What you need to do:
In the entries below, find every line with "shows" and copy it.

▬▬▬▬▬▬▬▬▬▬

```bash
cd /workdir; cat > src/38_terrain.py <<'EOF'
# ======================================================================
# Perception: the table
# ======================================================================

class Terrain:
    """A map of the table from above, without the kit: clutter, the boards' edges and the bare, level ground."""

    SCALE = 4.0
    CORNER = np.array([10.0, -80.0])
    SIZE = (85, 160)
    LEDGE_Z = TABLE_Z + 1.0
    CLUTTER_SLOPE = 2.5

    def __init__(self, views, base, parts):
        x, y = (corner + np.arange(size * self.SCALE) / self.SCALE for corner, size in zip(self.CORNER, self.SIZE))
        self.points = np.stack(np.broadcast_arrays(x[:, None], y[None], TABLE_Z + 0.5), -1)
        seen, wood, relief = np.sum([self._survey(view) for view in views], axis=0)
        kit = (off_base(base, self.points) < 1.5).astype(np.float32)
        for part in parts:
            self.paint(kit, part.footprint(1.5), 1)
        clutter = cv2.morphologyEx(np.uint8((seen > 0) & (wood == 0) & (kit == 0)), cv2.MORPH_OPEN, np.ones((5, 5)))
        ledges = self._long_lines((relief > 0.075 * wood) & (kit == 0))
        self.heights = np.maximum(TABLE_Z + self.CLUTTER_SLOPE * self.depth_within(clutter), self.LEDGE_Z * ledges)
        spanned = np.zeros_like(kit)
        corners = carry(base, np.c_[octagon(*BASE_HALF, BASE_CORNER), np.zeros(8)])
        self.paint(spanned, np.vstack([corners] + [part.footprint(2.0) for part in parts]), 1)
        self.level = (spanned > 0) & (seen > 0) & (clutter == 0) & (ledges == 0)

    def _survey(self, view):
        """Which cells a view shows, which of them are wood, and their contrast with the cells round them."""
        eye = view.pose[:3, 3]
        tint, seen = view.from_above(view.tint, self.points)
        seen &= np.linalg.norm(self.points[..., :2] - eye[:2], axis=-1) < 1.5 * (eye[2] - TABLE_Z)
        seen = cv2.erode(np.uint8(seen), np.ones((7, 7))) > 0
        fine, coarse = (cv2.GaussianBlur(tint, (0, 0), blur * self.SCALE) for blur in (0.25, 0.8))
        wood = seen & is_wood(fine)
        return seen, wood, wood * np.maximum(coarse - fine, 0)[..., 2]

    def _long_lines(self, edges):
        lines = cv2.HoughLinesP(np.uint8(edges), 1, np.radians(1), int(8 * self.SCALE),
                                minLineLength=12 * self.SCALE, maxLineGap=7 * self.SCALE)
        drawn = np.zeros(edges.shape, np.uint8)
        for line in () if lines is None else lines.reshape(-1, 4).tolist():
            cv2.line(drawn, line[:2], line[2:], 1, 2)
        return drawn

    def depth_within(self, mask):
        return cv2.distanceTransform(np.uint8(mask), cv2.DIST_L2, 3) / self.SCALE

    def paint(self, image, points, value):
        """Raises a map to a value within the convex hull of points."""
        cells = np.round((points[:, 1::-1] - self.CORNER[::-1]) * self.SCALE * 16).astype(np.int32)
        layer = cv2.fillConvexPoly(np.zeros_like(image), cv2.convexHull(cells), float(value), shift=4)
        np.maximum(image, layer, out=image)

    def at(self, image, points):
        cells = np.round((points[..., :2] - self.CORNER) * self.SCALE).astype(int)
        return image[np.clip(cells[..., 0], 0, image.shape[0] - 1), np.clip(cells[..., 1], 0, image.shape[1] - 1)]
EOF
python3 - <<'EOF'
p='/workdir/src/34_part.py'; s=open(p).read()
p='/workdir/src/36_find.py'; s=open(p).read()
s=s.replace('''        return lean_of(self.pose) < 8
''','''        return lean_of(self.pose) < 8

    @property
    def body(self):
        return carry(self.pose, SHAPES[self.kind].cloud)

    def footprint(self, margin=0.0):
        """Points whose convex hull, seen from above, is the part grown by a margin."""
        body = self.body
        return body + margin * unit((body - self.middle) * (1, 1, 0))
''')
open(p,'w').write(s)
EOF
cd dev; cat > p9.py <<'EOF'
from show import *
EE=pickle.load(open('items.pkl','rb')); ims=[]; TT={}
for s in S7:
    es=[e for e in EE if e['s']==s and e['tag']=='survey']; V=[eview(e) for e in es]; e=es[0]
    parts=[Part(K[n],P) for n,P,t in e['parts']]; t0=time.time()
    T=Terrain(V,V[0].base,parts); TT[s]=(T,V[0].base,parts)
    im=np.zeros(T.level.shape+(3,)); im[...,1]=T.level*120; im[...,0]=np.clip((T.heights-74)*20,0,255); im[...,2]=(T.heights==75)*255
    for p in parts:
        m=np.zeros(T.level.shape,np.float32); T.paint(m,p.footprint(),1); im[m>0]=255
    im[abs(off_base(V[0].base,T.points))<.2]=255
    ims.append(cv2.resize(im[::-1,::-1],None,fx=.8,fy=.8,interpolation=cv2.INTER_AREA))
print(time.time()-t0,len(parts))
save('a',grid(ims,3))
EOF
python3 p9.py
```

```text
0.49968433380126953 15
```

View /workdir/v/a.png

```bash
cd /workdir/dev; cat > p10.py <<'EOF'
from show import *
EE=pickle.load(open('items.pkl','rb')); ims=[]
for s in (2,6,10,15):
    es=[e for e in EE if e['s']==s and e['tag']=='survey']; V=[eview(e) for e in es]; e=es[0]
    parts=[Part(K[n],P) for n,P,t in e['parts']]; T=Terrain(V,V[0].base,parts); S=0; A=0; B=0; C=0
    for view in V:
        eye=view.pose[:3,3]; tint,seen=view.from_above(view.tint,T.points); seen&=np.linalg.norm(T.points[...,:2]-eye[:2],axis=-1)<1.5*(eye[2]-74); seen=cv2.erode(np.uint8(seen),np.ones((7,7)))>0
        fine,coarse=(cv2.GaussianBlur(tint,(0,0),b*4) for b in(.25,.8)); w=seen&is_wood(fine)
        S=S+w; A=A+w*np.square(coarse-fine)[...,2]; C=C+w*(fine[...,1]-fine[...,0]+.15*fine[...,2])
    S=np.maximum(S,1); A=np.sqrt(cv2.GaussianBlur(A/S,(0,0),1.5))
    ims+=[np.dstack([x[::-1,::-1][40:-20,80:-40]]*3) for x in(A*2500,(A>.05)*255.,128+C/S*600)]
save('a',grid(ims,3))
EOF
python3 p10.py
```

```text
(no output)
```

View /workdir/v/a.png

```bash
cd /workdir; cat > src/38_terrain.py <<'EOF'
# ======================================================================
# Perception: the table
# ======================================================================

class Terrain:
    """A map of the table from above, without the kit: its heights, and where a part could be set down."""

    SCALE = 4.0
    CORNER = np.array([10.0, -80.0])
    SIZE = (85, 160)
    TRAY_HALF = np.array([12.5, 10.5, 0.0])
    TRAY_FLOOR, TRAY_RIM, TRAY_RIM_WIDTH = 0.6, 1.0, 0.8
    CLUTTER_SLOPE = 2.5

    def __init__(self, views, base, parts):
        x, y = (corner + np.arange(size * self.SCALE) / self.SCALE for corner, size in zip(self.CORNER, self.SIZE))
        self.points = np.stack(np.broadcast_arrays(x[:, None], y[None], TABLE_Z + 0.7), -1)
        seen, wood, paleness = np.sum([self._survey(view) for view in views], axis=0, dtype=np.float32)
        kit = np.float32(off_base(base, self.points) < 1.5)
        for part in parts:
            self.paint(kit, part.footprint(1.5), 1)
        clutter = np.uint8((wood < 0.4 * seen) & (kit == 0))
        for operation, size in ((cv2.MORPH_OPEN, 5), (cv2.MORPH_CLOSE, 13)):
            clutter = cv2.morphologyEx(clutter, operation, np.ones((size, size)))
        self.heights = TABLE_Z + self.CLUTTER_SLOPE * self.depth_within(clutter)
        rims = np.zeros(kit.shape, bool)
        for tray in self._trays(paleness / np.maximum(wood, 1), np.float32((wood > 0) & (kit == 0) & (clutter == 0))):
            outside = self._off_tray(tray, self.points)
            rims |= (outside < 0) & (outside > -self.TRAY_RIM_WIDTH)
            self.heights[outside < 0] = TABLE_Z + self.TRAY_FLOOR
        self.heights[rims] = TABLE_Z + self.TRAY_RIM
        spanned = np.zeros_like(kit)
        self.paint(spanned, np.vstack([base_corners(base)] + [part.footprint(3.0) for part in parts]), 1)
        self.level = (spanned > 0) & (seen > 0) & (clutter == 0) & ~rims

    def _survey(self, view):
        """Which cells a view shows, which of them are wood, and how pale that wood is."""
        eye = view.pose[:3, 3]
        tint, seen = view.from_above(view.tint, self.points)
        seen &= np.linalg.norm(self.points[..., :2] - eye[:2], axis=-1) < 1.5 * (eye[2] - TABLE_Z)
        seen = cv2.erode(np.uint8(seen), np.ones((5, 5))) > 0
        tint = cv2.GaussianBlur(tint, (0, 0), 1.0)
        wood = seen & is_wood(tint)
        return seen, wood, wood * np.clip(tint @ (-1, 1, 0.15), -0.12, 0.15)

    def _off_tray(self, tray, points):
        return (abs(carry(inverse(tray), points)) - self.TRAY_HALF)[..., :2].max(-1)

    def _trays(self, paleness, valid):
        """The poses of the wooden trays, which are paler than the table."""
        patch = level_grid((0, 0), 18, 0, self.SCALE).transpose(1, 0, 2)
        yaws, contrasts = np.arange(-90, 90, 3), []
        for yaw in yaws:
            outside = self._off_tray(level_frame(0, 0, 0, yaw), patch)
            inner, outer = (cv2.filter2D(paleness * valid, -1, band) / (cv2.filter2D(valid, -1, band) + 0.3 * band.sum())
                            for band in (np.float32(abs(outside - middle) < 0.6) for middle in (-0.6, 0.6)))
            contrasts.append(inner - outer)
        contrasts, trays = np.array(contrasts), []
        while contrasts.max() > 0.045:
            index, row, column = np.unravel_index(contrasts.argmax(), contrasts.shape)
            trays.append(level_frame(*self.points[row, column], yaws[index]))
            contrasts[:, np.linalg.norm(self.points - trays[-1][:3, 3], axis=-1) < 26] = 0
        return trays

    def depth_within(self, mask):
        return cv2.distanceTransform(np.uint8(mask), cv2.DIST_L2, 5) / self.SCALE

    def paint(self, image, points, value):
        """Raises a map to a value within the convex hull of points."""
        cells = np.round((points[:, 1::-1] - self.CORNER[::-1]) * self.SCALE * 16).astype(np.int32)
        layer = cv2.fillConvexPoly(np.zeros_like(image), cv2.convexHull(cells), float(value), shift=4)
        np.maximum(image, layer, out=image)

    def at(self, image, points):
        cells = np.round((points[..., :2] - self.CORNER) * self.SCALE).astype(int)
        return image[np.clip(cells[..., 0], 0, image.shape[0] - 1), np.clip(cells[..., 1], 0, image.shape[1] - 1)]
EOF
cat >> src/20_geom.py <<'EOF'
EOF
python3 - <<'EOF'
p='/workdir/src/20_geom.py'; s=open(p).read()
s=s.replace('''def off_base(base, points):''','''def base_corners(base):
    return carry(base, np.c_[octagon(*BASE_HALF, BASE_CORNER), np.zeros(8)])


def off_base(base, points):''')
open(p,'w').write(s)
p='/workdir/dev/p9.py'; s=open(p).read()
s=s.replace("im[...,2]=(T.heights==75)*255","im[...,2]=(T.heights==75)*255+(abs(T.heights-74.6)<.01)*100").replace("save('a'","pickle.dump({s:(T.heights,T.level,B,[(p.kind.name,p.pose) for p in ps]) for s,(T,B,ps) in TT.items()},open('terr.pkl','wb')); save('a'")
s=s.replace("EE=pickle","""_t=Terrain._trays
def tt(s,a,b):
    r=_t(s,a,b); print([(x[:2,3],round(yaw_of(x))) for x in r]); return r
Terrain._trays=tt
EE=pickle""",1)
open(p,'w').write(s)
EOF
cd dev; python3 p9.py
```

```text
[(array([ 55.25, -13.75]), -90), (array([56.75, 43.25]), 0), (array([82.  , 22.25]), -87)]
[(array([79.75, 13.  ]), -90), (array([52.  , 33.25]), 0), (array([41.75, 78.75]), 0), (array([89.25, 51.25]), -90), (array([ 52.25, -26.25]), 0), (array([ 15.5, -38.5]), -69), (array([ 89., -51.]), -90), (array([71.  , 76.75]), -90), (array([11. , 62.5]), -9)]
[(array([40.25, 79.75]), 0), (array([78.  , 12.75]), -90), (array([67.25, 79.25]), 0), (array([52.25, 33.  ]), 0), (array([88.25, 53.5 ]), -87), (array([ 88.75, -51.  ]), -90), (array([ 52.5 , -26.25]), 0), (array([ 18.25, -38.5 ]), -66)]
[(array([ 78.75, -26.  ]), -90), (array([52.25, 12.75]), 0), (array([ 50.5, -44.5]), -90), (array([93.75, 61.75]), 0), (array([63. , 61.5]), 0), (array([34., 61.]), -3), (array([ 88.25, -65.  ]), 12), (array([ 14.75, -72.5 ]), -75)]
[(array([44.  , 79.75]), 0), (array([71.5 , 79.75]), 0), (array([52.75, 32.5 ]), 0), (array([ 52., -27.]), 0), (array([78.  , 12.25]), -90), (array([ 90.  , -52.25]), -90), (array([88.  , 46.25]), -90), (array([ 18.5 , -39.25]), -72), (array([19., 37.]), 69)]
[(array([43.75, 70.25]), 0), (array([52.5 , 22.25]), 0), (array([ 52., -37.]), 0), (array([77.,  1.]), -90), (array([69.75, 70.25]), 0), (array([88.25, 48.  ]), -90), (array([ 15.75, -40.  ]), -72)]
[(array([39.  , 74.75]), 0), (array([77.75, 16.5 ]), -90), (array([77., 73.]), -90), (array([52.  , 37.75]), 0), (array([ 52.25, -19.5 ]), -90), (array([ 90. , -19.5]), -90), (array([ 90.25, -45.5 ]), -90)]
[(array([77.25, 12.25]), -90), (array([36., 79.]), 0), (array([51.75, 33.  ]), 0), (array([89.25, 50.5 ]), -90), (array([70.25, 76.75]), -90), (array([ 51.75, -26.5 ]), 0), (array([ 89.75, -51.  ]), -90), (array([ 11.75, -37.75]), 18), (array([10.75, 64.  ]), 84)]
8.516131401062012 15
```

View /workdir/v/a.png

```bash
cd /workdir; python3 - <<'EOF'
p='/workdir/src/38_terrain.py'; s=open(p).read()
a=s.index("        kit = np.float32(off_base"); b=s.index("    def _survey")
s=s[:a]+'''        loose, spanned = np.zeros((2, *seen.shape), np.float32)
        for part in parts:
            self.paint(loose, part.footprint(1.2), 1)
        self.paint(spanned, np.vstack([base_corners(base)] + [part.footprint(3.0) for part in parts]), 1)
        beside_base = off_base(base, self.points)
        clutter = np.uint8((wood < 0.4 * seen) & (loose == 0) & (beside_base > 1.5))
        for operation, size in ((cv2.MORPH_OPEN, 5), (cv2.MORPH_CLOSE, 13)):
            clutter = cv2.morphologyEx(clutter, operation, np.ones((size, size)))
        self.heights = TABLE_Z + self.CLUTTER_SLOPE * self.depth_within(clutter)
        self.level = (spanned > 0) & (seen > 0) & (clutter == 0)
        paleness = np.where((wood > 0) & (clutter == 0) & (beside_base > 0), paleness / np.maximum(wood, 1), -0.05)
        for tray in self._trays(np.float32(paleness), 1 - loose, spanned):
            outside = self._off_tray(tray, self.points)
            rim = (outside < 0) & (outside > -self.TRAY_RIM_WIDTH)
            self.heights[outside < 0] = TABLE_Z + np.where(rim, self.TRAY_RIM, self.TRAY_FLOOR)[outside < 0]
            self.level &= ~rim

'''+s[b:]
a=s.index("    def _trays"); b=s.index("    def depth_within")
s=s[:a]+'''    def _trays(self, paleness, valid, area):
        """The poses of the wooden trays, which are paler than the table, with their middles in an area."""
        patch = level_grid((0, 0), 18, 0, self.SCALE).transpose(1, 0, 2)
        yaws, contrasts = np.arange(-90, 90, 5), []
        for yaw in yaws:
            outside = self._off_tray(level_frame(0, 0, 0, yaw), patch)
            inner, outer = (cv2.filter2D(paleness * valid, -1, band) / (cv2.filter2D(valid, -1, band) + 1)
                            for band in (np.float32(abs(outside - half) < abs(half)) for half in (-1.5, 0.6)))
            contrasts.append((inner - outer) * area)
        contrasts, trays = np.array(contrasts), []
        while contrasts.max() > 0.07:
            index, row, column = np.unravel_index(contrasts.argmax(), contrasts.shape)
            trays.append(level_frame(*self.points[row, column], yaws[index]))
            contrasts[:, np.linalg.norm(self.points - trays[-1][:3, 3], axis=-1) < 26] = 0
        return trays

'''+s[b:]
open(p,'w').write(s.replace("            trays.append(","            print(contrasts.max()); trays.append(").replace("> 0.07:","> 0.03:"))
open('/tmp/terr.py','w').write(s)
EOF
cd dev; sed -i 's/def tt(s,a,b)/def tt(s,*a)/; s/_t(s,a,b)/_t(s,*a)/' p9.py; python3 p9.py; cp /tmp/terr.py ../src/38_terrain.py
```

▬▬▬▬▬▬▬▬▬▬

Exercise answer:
        """Which cells a view shows, which of them are wood, and their contrast with the cells round them."""
        """Which cells a view shows, which of them are wood, and how pale that wood is."""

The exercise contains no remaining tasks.